All blocking is done at the ISP level... since my mail comes in through my web hosting service, I merely set up a list that does not allow those IPs access. If someone were to surf to my website using one of those IPs, they would get a "cannot connect to website" error. Mail from those IPs gets bounced back as if my server doesn't exist, so they can't even collect my emails as being active just from not getting bounced back.

As new junk mail gets through, I look at the originating IP and add it to the list. As I said, I'm down to a few junk emails/month. It is probably the lowest level I've seen since setting up my website 10 years ago.

Chuck Wintle
03-11-2016, 7:39 AM
There is a drastic climb in effort via email for phishing attacks to gather more current info for valid accounts. Do NOT click on "unsubscribe" in most cases due to this only confirming a valid and working email address. I operate on the rule that if I don't know you and I'm not expecting an email from you? The message gets deleted. Plain and simple. :)

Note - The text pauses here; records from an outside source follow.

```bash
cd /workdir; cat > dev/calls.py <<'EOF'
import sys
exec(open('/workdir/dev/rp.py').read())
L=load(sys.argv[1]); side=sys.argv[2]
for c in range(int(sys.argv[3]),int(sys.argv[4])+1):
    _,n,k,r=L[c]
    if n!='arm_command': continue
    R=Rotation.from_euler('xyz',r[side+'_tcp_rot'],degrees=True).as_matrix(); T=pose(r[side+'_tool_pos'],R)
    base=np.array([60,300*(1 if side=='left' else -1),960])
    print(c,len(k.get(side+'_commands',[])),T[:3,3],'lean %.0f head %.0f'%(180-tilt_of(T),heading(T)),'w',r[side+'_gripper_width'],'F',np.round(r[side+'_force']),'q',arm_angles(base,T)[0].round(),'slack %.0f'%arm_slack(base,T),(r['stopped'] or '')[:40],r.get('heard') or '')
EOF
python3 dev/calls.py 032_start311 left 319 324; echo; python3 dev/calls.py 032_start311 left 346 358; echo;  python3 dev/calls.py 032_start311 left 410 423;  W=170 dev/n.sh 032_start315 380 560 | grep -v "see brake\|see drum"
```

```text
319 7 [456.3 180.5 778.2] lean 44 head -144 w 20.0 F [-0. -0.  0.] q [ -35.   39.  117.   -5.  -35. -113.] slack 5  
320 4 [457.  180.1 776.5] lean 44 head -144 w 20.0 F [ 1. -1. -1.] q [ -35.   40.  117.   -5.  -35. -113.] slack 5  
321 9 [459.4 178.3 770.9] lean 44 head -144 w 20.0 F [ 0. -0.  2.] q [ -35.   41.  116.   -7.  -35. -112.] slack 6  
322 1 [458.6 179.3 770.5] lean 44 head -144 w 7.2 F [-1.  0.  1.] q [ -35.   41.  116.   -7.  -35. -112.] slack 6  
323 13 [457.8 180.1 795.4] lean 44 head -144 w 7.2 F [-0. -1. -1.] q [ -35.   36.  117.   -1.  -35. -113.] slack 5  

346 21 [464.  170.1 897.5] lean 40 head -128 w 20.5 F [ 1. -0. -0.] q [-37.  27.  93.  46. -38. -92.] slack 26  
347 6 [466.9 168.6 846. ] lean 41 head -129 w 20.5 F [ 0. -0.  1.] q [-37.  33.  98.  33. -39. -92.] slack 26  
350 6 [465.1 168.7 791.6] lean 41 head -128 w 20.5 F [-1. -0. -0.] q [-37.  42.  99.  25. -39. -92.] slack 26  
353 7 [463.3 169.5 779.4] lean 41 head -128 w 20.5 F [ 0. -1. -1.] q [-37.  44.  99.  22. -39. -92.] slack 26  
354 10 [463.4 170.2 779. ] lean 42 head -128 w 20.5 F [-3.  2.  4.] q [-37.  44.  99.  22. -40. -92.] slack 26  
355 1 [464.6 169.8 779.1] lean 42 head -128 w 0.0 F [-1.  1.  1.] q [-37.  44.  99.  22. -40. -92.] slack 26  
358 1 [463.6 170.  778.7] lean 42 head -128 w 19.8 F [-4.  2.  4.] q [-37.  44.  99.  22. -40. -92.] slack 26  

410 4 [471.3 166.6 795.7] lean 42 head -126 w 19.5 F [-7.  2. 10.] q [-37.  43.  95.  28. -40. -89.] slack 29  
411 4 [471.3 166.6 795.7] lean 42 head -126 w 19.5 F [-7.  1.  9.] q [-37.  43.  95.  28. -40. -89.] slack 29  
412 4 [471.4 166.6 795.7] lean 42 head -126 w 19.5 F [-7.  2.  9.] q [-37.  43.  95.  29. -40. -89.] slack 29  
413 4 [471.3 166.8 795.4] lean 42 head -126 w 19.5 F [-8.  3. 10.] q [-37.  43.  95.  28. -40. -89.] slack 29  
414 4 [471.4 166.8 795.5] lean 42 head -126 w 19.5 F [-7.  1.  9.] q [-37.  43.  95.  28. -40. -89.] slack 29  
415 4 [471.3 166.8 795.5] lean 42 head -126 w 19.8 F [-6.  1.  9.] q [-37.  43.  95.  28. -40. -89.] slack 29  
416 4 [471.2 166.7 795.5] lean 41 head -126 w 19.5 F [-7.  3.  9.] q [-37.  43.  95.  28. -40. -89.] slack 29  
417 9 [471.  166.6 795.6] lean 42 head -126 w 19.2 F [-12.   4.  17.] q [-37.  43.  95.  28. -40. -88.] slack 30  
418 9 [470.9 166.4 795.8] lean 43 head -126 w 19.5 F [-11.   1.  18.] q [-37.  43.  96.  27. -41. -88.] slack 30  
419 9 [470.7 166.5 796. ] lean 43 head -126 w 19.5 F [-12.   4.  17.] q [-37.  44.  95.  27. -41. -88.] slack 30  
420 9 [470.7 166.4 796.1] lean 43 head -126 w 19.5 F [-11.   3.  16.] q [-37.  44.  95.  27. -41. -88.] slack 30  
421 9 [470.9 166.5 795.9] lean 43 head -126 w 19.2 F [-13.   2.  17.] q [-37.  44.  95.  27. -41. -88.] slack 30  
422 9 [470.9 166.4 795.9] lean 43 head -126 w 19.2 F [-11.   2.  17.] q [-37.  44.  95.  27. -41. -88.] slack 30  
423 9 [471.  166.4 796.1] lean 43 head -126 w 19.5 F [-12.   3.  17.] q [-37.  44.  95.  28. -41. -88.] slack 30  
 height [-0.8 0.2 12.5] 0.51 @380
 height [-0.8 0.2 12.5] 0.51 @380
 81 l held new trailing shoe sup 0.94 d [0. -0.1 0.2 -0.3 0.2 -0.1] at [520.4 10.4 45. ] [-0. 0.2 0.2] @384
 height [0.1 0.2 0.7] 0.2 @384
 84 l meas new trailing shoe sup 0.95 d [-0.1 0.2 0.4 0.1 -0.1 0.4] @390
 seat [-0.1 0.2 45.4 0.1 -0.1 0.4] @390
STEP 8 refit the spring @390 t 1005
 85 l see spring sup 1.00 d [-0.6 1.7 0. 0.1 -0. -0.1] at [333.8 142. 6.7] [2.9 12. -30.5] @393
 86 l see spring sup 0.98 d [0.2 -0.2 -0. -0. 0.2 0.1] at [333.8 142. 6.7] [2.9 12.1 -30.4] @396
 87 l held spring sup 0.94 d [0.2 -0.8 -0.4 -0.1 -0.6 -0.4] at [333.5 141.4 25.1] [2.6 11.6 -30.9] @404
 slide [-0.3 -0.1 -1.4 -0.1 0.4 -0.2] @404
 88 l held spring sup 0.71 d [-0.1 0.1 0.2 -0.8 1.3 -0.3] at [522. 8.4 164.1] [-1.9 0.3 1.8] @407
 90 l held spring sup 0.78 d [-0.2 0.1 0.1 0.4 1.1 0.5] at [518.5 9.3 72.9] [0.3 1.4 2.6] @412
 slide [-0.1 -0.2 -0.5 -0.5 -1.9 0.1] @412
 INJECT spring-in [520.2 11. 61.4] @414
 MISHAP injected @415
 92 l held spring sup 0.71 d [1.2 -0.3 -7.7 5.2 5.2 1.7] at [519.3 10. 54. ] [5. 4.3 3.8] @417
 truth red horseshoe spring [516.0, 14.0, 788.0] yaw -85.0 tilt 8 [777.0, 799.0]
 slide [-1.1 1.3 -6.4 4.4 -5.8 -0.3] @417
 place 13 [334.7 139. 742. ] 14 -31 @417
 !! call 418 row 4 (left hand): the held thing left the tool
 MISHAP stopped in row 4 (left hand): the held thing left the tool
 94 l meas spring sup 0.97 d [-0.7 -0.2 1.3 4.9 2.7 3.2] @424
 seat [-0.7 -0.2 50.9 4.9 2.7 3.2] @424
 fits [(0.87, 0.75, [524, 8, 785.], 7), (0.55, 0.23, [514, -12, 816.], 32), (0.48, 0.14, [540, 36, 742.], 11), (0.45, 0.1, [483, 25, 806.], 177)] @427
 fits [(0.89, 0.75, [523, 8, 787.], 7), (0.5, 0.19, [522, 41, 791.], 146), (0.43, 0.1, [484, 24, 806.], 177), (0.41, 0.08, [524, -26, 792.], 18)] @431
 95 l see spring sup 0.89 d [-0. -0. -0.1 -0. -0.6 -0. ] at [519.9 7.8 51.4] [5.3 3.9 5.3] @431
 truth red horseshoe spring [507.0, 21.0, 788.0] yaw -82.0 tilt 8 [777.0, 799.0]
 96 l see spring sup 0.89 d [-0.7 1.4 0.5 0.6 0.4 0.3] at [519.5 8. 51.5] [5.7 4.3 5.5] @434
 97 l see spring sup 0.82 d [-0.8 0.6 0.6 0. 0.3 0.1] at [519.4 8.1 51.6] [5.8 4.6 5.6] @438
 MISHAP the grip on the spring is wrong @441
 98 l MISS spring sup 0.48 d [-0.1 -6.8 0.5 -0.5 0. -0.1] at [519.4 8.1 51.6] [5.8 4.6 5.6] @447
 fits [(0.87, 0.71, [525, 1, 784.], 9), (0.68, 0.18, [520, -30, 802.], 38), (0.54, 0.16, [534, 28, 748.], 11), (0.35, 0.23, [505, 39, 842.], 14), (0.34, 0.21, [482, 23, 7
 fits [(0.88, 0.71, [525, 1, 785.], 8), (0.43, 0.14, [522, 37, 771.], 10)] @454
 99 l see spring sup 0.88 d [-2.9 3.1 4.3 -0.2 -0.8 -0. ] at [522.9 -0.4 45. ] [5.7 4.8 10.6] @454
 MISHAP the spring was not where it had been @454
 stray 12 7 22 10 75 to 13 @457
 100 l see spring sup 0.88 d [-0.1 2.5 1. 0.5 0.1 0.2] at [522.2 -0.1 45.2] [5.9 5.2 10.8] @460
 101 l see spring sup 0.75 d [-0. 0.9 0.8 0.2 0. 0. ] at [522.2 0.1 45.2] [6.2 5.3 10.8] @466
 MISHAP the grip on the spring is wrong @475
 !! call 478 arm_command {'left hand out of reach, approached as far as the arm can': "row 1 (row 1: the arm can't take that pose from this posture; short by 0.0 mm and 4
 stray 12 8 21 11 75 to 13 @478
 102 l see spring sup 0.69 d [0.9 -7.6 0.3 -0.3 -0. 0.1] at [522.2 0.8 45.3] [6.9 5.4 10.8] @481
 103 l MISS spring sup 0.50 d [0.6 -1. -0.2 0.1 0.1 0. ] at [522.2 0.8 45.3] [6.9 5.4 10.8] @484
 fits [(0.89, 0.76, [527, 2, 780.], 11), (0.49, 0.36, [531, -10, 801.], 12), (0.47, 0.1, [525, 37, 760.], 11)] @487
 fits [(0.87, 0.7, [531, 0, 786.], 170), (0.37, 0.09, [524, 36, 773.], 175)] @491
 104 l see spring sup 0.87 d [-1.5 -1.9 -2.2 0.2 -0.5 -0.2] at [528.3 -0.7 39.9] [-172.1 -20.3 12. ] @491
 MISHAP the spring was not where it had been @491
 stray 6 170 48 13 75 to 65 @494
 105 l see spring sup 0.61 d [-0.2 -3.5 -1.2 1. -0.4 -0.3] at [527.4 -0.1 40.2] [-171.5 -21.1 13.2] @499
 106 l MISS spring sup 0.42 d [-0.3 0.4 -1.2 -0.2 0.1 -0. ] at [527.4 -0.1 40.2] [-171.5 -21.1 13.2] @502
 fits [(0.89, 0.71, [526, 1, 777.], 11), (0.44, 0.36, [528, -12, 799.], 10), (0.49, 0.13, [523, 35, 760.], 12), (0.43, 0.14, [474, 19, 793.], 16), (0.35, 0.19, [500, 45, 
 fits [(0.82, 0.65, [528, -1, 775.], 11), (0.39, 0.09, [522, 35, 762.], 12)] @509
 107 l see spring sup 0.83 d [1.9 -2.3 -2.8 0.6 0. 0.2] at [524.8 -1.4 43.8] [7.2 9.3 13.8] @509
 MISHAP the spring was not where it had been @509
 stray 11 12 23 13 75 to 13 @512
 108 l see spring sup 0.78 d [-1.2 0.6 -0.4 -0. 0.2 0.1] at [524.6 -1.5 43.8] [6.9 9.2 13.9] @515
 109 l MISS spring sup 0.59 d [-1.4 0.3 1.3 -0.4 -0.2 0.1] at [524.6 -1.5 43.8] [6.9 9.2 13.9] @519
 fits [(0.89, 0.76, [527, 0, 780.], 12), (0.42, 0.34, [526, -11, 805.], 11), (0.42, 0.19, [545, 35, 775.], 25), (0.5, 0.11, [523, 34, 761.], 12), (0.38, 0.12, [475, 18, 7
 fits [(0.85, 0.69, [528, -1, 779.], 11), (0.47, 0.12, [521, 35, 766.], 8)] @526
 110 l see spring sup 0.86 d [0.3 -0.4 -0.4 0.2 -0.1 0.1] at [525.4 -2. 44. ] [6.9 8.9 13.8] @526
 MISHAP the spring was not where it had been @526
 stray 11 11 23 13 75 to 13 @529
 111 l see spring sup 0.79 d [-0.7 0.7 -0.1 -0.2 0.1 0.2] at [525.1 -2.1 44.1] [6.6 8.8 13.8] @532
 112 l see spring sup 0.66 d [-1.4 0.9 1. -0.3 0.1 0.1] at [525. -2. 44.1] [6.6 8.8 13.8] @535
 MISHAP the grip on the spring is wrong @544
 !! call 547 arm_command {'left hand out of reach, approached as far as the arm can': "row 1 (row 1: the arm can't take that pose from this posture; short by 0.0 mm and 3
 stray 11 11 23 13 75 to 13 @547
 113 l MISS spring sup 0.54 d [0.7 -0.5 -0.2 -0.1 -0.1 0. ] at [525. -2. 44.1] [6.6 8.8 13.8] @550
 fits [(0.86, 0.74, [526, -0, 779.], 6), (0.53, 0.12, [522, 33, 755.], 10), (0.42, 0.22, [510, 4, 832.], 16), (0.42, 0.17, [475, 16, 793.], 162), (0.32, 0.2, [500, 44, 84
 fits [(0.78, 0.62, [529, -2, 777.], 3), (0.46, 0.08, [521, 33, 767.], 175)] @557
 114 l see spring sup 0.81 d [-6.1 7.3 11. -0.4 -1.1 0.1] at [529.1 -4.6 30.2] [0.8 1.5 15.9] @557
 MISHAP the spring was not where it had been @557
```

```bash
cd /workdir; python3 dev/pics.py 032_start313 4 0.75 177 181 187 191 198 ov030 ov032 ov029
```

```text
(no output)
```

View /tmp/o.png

I use thunderbird email client and it seems to work well after it has been "trained" to reject bad/suspect email. I never see the email as it goes automatically into the junk folder which empties when thunderbird is closed. My rule of thumb is to delete any email that is requesting info. If you think an account has some kind of issue then login in via the normal method and see.

Dan Hintz
03-11-2016, 9:46 AM
I use thunderbird email client and it seems to work well after it has been "trained" to reject bad/suspect email.

I totally disagree... I love TB (what I use), but it's quite dumb in its methods of junk mail detection. Its basically using "same email" and "same image" detection. If you want even remotely useful detection/rejection, you have to spend a lot of time writing rules that look for specific titles, body text, etc. A properly built Bayesian filter would be 100x better, but for whatever reason they refuse to include one.

Chuck Wintle
03-11-2016, 3:42 PM
its a consumer grade email client but for my needs it works well.

Bill Cunningham
03-15-2016, 9:26 PM
I block all of those New top level domains. I.e. .top,.xyz,.download,. Etc. There must be a hundred of them an all I have ever got from any of them is spam

Dan Hintz
03-16-2016, 5:42 AM
I block all of those New top level domains. I.e. .top,.xyz,.download,. Etc. There must be a hundred of them an all I have ever got from any of them is spam

Interesting... don't think I've received a single spam message from any of them yet. Everything comes from a .com.